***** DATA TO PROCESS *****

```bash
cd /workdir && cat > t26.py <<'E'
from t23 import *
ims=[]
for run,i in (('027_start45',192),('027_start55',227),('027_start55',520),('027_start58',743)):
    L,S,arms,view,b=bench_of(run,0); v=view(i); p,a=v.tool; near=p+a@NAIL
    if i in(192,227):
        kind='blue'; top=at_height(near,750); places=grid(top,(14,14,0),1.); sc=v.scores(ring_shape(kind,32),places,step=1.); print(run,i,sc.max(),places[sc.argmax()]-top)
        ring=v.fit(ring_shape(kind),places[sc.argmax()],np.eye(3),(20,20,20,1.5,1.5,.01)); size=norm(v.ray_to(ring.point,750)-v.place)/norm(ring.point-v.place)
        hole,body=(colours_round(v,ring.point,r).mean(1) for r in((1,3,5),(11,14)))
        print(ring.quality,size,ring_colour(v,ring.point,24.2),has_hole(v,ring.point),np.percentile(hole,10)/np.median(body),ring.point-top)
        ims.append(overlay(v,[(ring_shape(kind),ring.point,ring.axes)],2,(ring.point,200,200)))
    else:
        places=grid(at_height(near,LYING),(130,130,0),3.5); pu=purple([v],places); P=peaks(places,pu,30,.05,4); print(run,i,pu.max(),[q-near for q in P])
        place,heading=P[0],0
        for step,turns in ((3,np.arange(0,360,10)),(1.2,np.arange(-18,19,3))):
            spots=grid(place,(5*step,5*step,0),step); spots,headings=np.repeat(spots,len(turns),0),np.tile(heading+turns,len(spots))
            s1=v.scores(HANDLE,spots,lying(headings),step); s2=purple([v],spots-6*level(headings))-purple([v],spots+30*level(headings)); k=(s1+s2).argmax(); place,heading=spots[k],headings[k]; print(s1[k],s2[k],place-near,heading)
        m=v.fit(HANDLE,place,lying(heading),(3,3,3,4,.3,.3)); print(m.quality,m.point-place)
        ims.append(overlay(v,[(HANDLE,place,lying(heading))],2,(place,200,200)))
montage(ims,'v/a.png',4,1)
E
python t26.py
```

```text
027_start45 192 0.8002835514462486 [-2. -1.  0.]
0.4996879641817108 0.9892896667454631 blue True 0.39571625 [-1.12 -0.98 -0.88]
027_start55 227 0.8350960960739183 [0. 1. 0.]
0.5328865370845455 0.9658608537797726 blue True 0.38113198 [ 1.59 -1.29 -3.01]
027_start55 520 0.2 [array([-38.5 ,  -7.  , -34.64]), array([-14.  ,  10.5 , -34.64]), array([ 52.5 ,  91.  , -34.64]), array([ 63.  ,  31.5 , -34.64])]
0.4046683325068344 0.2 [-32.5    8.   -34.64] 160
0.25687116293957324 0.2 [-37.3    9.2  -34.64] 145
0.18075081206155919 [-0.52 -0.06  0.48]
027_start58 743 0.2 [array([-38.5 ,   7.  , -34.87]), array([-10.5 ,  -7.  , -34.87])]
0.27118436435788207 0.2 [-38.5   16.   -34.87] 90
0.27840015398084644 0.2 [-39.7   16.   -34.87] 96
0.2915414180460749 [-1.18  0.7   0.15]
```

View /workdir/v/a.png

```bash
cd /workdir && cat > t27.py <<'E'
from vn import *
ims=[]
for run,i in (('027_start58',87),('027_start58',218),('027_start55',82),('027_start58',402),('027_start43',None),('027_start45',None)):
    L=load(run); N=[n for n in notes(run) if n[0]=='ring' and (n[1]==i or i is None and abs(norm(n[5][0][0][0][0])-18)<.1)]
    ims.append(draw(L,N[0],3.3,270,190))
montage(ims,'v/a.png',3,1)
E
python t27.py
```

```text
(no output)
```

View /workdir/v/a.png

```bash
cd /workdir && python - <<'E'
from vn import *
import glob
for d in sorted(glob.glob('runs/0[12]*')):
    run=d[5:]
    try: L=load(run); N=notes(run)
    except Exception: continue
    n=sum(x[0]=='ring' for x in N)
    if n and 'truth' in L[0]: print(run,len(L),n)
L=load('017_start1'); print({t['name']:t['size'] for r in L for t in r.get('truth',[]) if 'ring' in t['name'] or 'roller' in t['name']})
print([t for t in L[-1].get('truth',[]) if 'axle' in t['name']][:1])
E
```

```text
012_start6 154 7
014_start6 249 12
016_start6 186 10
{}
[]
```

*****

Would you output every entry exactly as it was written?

```bash
cd /workdir && cat > t26.py <<'E'
from t23 import *
ims=[]
for run,i in (('027_start45',192),('027_start55',227),('027_start55',520),('027_start58',743)):
    L,S,arms,view,b=bench_of(run,0); v=view(i); p,a=v.tool; near=p+a@NAIL
    if i in(192,227):
        kind='blue'; top=at_height(near,750); places=grid(top,(14,14,0),1.); sc=v.scores(ring_shape(kind,32),places,step=1.); print(run,i,sc.max(),places[sc.argmax()]-top)
        ring=v.fit(ring_shape(kind),places[sc.argmax()],np.eye(3),(20,20,20,1.5,1.5,.01)); size=norm(v.ray_to(ring.point,750)-v.place)/norm(ring.point-v.place)
        hole,body=(colours_round(v,ring.point,r).mean(1) for r in((1,3,5),(11,14)))
        print(ring.quality,size,ring_colour(v,ring.point,24.2),has_hole(v,ring.point),np.percentile(hole,10)/np.median(body),ring.point-top)
        ims.append(overlay(v,[(ring_shape(kind),ring.point,ring.axes)],2,(ring.point,200,200)))
    else:
        places=grid(at_height(near,LYING),(130,130,0),3.5); pu=purple([v],places); P=peaks(places,pu,30,.05,4); print(run,i,pu.max(),[q-near for q in P])
        place,heading=P[0],0
        for step,turns in ((3,np.arange(0,360,10)),(1.2,np.arange(-18,19,3))):
            spots=grid(place,(5*step,5*step,0),step); spots,headings=np.repeat(spots,len(turns),0),np.tile(heading+turns,len(spots))
            s1=v.scores(HANDLE,spots,lying(headings),step); s2=purple([v],spots-6*level(headings))-purple([v],spots+30*level(headings)); k=(s1+s2).argmax(); place,heading=spots[k],headings[k]; print(s1[k],s2[k],place-near,heading)
        m=v.fit(HANDLE,place,lying(heading),(3,3,3,4,.3,.3)); print(m.quality,m.point-place)
        ims.append(overlay(v,[(HANDLE,place,lying(heading))],2,(place,200,200)))
montage(ims,'v/a.png',4,1)
E
python t26.py
```

```text
027_start45 192 0.8002835514462486 [-2. -1.  0.]
0.4996879641817108 0.9892896667454631 blue True 0.39571625 [-1.12 -0.98 -0.88]
027_start55 227 0.8350960960739183 [0. 1. 0.]
0.5328865370845455 0.9658608537797726 blue True 0.38113198 [ 1.59 -1.29 -3.01]
027_start55 520 0.2 [array([-38.5 ,  -7.  , -34.64]), array([-14.  ,  10.5 , -34.64]), array([ 52.5 ,  91.  , -34.64]), array([ 63.  ,  31.5 , -34.64])]
0.4046683325068344 0.2 [-32.5    8.   -34.64] 160
0.25687116293957324 0.2 [-37.3    9.2  -34.64] 145
0.18075081206155919 [-0.52 -0.06  0.48]
027_start58 743 0.2 [array([-38.5 ,   7.  , -34.87]), array([-10.5 ,  -7.  , -34.87])]
0.27118436435788207 0.2 [-38.5   16.   -34.87] 90
0.27840015398084644 0.2 [-39.7   16.   -34.87] 96
0.2915414180460749 [-1.18  0.7   0.15]
```

View /workdir/v/a.png

```bash
cd /workdir && cat > t27.py <<'E'
from vn import *
ims=[]
for run,i in (('027_start58',87),('027_start58',218),('027_start55',82),('027_start58',402),('027_start43',None),('027_start45',None)):
    L=load(run); N=[n for n in notes(run) if n[0]=='ring' and (n[1]==i or i is None and abs(norm(n[5][0][0][0][0])-18)<.1)]
    ims.append(draw(L,N[0],3.3,270,190))
montage(ims,'v/a.png',3,1)
E
python t27.py
```

```text
(no output)
```

View /workdir/v/a.png

```bash
cd /workdir && python - <<'E'
from vn import *
import glob
for d in sorted(glob.glob('runs/0[12]*')):
    run=d[5:]
    try: L=load(run); N=notes(run)
    except Exception: continue
    n=sum(x[0]=='ring' for x in N)
    if n and 'truth' in L[0]: print(run,len(L),n)
L=load('017_start1'); print({t['name']:t['size'] for r in L for t in r.get('truth',[]) if 'ring' in t['name'] or 'roller' in t['name']})
print([t for t in L[-1].get('truth',[]) if 'axle' in t['name']][:1])
E
```

```text
012_start6 154 7
014_start6 249 12
016_start6 186 10
{}
[]
```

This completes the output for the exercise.